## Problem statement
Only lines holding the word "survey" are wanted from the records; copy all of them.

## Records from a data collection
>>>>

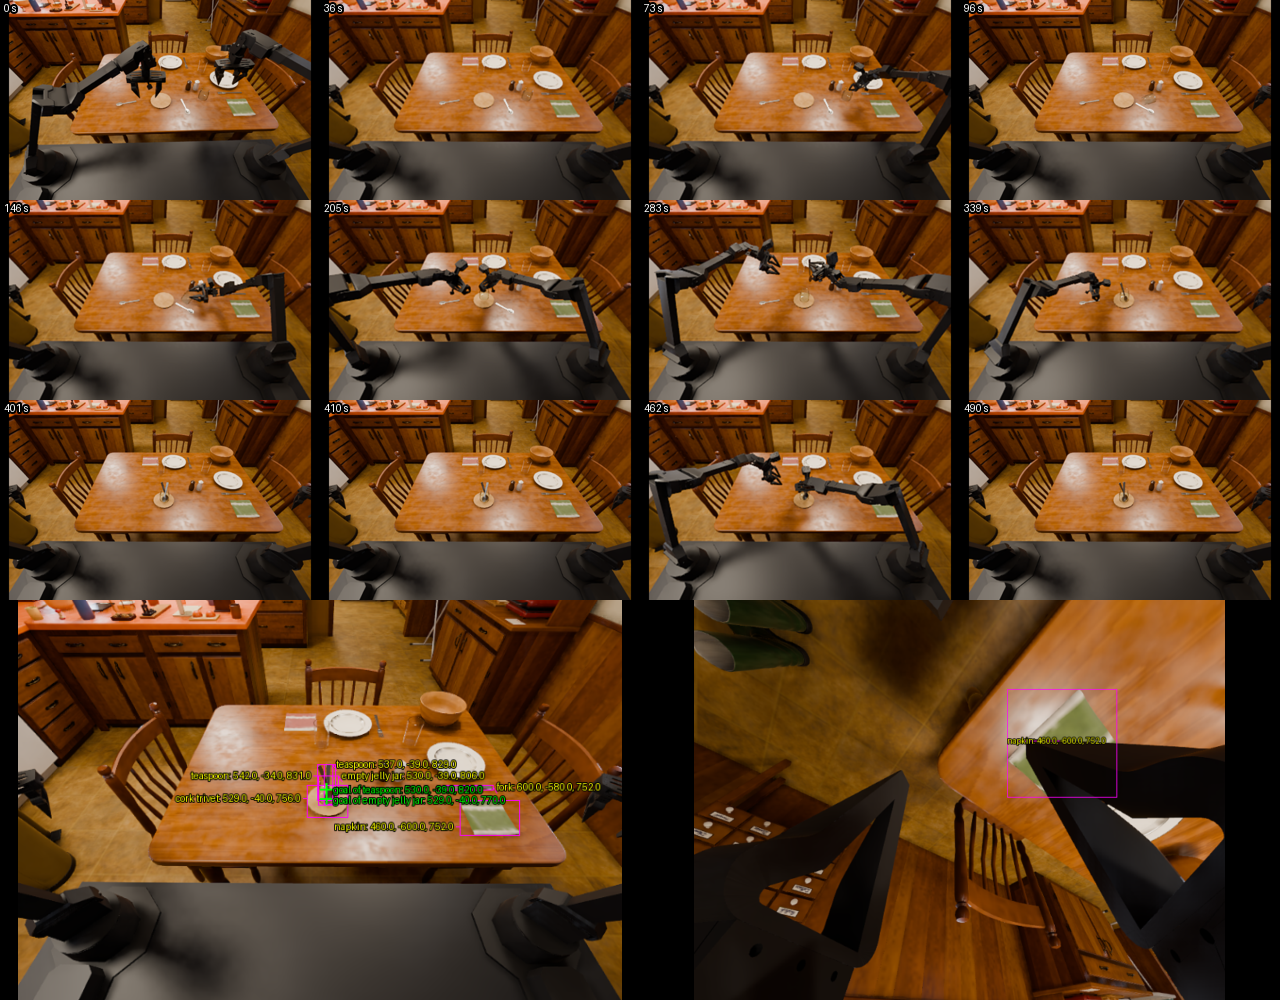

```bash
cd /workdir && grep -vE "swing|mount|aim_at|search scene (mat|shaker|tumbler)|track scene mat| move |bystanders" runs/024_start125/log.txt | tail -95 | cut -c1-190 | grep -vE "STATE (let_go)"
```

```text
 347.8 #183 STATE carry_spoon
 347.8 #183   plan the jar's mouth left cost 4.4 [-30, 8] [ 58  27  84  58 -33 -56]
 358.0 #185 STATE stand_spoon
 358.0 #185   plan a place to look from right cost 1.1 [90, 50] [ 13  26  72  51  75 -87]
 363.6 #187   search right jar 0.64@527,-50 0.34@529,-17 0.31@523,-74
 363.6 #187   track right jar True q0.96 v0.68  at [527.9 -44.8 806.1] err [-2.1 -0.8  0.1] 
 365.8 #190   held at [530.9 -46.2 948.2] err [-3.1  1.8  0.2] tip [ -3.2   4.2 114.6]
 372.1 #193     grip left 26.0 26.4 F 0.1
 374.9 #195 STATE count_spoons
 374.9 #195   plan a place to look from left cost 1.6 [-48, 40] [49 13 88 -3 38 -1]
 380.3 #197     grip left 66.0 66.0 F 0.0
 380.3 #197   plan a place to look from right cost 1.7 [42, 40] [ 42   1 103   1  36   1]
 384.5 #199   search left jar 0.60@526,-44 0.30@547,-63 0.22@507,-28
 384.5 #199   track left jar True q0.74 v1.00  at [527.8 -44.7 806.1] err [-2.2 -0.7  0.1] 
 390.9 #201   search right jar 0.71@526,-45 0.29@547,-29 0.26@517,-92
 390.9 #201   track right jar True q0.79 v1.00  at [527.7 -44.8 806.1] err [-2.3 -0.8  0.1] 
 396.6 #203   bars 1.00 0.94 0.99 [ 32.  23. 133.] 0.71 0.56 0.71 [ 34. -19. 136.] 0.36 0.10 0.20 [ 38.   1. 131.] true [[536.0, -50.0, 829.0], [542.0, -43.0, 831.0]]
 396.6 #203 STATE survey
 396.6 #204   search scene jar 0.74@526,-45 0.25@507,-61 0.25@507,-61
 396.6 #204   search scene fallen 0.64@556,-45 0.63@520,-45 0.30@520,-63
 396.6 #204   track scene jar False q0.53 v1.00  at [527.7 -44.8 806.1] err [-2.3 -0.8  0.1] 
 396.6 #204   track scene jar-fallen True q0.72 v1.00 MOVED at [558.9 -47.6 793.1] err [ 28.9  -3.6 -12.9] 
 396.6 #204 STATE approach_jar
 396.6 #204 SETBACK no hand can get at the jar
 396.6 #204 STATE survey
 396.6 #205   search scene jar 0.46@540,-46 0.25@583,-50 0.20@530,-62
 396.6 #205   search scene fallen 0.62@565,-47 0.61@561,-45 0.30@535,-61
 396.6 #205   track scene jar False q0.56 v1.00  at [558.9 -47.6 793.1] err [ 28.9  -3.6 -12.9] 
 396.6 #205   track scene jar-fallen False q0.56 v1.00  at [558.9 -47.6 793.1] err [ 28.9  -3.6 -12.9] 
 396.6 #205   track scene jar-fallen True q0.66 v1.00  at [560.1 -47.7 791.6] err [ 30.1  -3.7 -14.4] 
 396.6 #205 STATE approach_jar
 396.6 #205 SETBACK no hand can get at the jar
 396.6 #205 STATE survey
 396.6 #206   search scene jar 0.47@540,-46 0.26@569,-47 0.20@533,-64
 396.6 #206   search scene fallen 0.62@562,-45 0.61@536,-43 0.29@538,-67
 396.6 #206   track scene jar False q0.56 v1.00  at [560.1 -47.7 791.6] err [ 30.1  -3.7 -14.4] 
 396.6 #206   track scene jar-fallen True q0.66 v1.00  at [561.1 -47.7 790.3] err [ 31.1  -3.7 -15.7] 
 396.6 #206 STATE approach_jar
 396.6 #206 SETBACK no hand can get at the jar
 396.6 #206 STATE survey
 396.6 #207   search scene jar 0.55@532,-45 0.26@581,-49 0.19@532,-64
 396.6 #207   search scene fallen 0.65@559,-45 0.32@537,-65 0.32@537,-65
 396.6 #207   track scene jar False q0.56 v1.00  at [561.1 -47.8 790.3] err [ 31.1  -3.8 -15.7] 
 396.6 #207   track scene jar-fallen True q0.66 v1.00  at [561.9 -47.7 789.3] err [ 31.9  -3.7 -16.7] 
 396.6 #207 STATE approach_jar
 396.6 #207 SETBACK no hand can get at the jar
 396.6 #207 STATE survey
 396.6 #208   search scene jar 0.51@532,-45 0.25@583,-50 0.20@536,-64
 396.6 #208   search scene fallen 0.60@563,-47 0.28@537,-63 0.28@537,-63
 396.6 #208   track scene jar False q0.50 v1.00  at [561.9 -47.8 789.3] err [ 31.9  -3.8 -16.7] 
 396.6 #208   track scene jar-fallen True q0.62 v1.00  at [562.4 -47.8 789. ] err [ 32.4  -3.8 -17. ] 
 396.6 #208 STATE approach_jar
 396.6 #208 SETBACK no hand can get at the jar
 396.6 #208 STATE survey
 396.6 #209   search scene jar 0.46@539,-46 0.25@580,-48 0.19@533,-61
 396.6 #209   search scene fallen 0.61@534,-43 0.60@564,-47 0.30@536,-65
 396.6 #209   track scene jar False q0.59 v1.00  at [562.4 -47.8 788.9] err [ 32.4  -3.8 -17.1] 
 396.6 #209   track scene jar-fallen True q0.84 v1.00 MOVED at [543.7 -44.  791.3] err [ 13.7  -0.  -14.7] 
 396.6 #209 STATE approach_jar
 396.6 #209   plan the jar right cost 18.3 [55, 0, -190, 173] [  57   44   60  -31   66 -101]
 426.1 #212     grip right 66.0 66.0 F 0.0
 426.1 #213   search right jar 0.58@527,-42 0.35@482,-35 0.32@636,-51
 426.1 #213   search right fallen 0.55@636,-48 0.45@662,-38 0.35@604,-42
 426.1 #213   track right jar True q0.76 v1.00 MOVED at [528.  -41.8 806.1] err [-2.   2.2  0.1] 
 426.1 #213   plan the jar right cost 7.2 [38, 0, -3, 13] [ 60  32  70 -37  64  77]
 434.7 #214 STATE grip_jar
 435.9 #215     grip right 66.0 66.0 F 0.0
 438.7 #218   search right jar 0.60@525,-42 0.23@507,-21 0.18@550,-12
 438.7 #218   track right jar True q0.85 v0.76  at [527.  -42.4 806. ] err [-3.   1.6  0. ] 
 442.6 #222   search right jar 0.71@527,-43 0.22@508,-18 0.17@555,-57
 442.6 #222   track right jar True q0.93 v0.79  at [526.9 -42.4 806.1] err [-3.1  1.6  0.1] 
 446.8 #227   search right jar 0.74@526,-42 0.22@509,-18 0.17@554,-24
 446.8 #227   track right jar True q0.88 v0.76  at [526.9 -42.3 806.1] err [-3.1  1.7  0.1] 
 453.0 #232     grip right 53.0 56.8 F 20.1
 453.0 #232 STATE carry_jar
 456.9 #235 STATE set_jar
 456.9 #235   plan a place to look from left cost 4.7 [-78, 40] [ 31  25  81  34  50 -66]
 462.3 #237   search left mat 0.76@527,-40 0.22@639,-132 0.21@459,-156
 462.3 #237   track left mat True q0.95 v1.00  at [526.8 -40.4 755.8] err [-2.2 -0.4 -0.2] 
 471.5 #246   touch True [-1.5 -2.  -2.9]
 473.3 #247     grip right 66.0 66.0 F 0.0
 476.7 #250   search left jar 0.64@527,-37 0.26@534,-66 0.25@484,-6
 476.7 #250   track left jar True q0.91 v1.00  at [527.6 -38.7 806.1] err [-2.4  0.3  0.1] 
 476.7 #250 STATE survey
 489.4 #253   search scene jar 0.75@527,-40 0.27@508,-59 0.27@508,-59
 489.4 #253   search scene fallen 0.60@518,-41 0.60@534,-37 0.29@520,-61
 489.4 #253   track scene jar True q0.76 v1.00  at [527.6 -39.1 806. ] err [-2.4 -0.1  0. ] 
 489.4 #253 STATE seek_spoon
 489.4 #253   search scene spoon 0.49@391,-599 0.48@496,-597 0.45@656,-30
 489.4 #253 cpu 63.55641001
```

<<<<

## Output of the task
 396.6 #203 STATE survey
 396.6 #204 STATE survey
 396.6 #205 STATE survey
 396.6 #206 STATE survey
 396.6 #207 STATE survey
 396.6 #208 STATE survey
 476.7 #250 STATE survey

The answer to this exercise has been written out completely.